By Rebecca Gibian / September 10, 2018

How America’s Only Deaf Football Team Tackled the National Anthem Protests

Gallaudet University Bison contemplated how to make their voices heard on a controversial issue.

national anthem
Gallaudet University, a liberal arts college with an emphasis on career development for deaf and hard of hearing students. (SAUL LOEB/AFP/GettyImages)

Last September, the Gallaudet University Bison, America’s only college football team for the deaf and hard-of-hearing, began to figure out whether and how to protest police violence during the national anthem. Some players had been kneeling during the anthem—it had been a year since Colin Kaepernick sat, and then took a knee, during the anthem to protest racial injustice in the country—and one player even yelled “F–k the national anthem,” into the sky at a home game. Following this incident, head coach Chuck Goldstein wanted his players to think about the protest. He encouraged them to find a way they could send a message together, as a team.

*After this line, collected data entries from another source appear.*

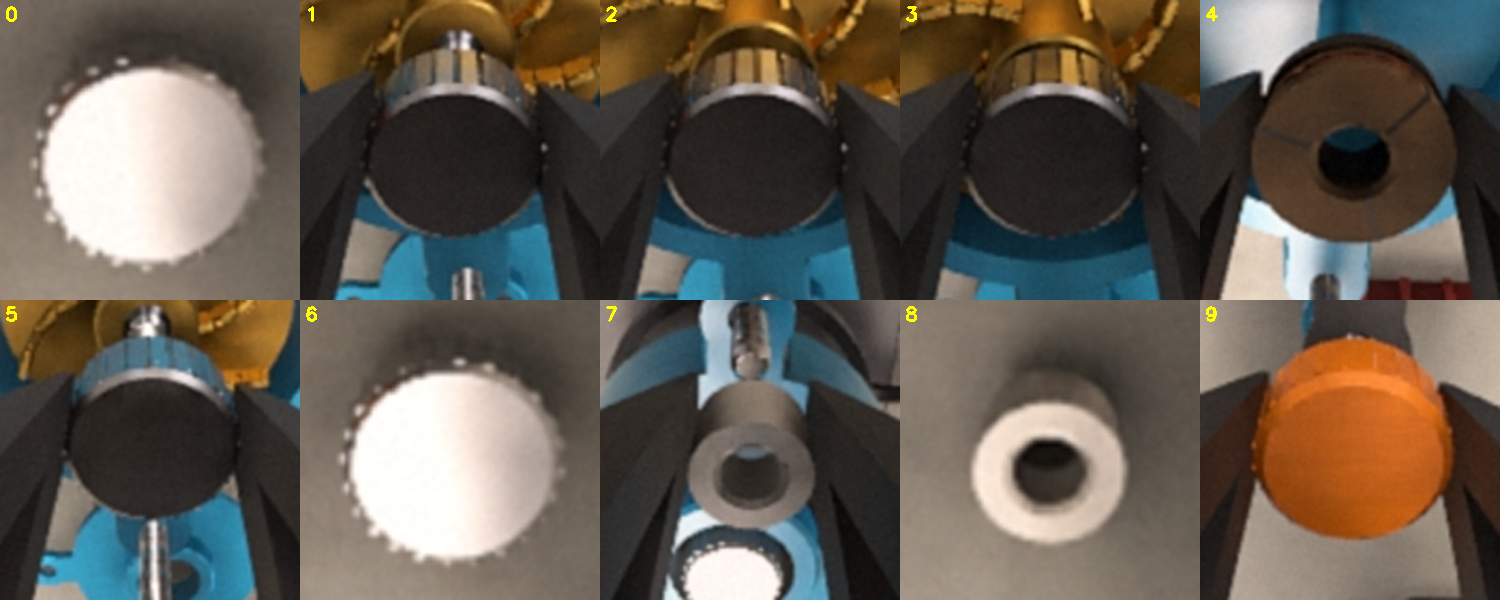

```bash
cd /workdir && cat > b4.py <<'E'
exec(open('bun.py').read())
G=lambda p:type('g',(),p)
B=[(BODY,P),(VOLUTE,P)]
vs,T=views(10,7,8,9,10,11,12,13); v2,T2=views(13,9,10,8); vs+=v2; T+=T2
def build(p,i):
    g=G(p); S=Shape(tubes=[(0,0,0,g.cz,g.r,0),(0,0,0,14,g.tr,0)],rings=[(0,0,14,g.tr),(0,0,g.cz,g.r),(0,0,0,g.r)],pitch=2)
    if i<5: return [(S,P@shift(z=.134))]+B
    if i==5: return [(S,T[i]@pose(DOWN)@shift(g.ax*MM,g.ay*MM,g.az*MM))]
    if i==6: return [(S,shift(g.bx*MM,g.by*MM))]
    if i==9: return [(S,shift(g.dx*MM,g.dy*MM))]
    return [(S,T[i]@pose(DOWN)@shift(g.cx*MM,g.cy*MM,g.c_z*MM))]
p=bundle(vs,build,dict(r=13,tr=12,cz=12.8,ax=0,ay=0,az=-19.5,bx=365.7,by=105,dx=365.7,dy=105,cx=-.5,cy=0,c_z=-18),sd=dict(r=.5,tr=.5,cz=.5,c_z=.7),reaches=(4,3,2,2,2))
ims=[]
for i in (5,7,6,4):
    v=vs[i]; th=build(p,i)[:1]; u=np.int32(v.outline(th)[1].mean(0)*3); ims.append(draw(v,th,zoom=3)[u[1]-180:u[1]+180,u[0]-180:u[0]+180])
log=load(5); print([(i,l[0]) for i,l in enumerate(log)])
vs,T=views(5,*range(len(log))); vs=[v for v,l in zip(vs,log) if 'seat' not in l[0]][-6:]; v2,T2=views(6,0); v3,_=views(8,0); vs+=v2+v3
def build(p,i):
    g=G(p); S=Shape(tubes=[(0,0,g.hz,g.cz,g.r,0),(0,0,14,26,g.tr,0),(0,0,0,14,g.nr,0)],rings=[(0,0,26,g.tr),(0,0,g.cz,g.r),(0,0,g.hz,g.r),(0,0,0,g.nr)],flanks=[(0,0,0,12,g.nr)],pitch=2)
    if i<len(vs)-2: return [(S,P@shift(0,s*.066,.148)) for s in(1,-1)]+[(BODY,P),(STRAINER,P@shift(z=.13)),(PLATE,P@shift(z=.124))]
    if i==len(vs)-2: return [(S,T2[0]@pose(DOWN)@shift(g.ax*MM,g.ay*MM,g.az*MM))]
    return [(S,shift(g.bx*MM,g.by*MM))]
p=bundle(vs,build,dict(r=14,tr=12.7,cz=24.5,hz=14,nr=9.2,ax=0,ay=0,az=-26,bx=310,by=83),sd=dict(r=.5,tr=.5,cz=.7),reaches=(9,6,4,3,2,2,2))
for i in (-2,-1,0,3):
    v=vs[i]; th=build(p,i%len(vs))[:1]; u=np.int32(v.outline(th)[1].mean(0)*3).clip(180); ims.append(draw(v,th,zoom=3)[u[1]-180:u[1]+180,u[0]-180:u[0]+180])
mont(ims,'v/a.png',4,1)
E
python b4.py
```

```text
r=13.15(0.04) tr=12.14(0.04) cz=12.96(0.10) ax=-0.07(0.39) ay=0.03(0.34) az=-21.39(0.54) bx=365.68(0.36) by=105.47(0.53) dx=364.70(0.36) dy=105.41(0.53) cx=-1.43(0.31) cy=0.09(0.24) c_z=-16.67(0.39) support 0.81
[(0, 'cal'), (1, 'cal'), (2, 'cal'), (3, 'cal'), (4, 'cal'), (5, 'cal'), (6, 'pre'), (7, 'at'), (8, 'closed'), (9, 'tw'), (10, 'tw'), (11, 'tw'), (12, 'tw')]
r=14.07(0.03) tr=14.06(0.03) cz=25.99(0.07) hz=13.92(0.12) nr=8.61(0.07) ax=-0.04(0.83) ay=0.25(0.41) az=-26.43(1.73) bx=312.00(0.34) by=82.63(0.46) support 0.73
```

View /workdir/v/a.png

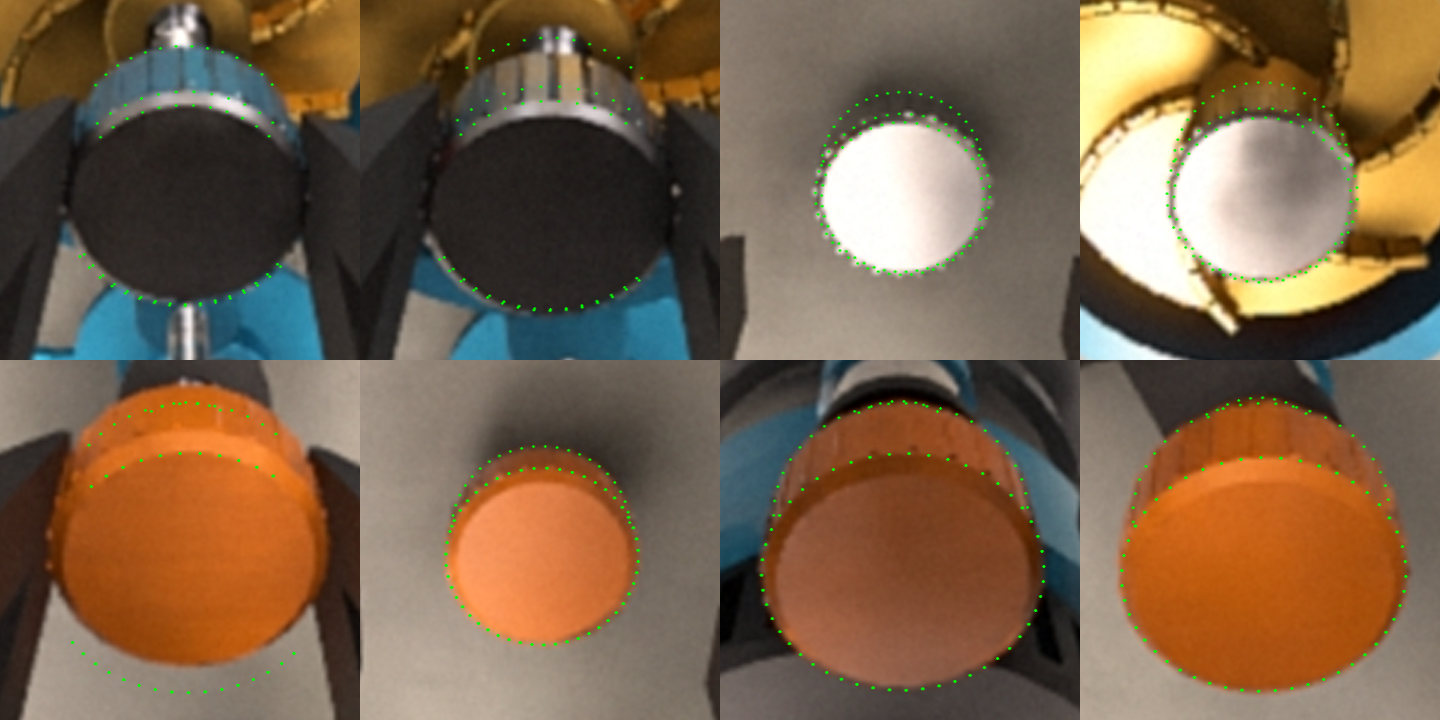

The New Yorker writes that Gallaudet’s team is a mixture of black, white, Latino, and Asian players from all over the country. Some players are deaf and communicate only through American Sign Language, others are hearing children of deaf adults, still others use cochlear implants, and some are hard-of-hearing but did not sign to communicate before arriving on campus.

“You can understand each person on the team, because each person is different. You’re from different places—different people have different struggles in life,” Goldstein told The New Yorker. Gallaudet is home to one of the country’s most politically conscious and active groups of students in the U.S., and its history with football and protest runs deep.